Dégagez !

 Réponse au tweet de la ministre du travail Myriam El Khomri :

Dégagez !


Ma première réaction en ayant lu ce tweet invraisemblable de la ministre du travail Myriam El Khomri, est la suivante : ça fait beaucoup pour aussi peu de mot (d’habitude, c’est plutôt l’inverse chez eux), par où commencer ?


« AUCUNE VOIX DE GAUCHE NE DOIT MANQUER LE 7 MAI »


Dois-je débuter en vous rappelant quelle est la définition historique du terme “gauche” en politique ? Qui est, tâchons de le garder à l’esprit, matériellement l’exact antipode de la famille idéologique à laquelle vous, Mme. El Khomri, convenez. Cette famille, que l’on pourrait tout aussi bien qualifier de « gôche caviar » si l’on est d’humeur taquine, que de « droite complexée » si l’on est plutôt pragmatique.

« La gauche [la vraie], les partis de gauche se rassemblent généralement dans la promotion d'idéaux progressistes et d'égalité, la critique de l'ordre social et le souci d'une plus grande justice sociale. » (Source : Wikipédia ; on échappera aux invectives du type : « Bolchevik ! »)

Petit réapprovisionnement en compréhension du champ politique, revenons-en à nos moutons. Il me semble que la loi El Khomri est une œuvre qui vous appartient, n’est-ce pas ?
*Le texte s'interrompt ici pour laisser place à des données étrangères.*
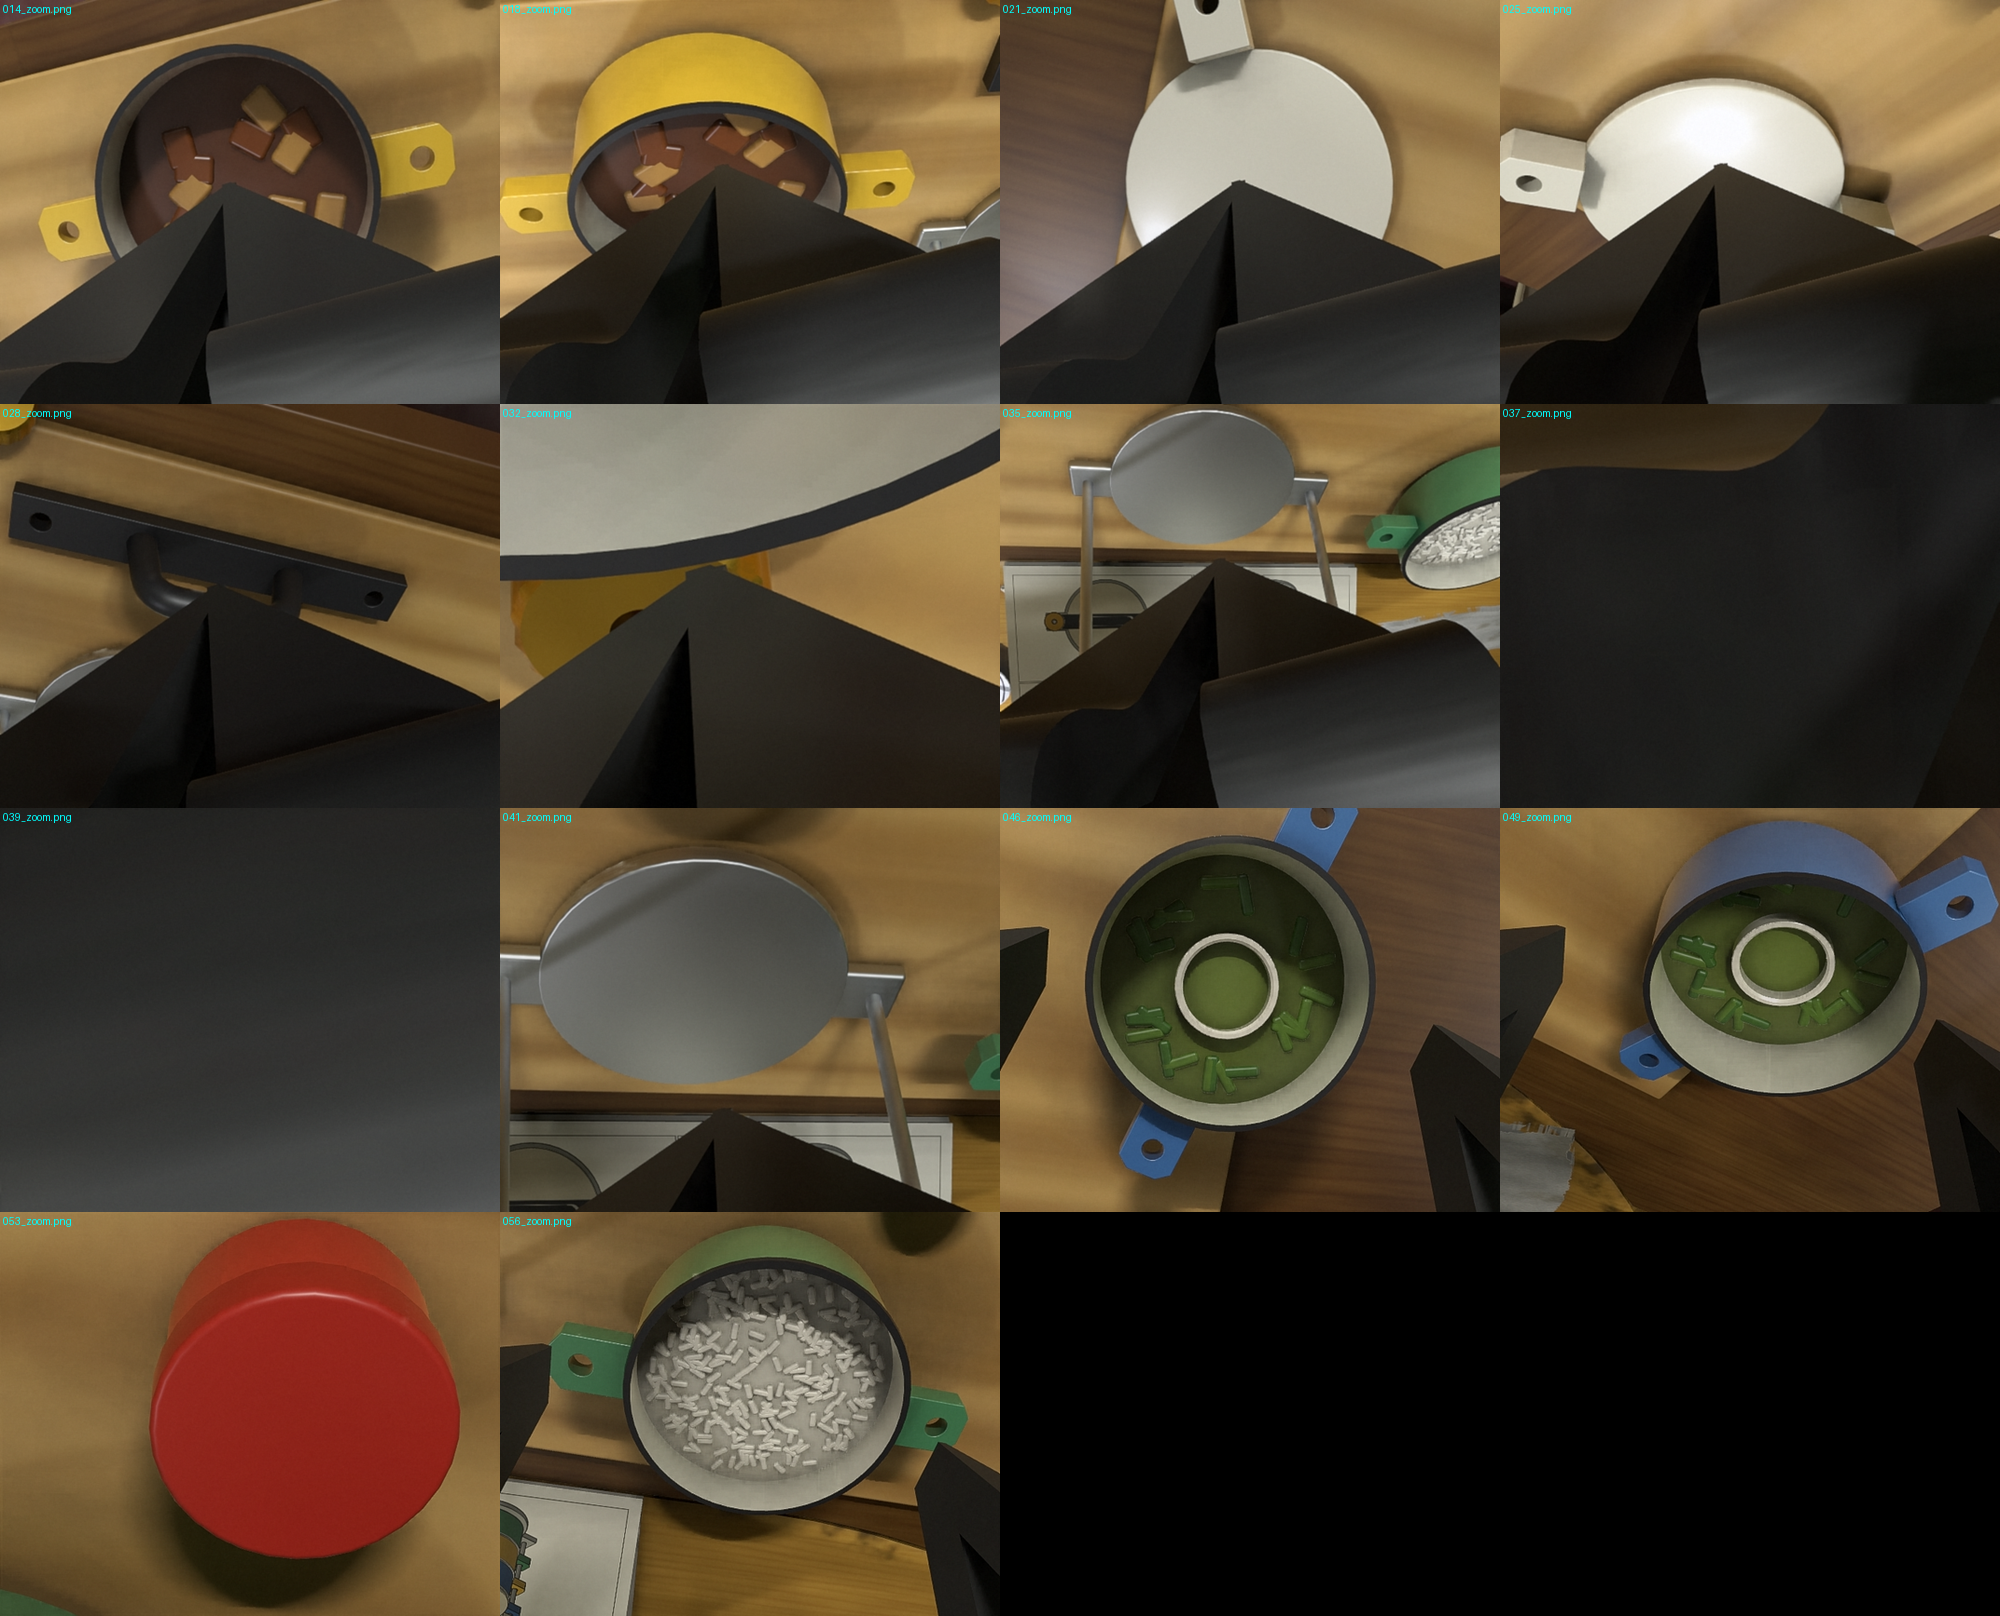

Loi relative au travail, à la modernisation du dialogue social et à la sécurisation des parcours professionnels

[ Dévoilé le 17 février 2016, le texte vise à réformer le Code du travail afin, selon le gouvernement, de « protéger les salariés, favoriser l'embauche, et donner plus de marges de manœuvre à la négociation en entreprise ». Il est initialement soutenu par le patronat, notamment le MEDEF, alors que l'opposition estime que le projet de loi n'aura que peu, voire pas, d'effet économique.

Le projet de loi fait l'objet d'un important mouvement de contestation, comprenant des grèves et manifestations, de la part des syndicats, d'organisations étudiantes et d'une partie de la gauche qui considèrent que les réformes proposées font « revenir des années en arrière » les droits des salariés.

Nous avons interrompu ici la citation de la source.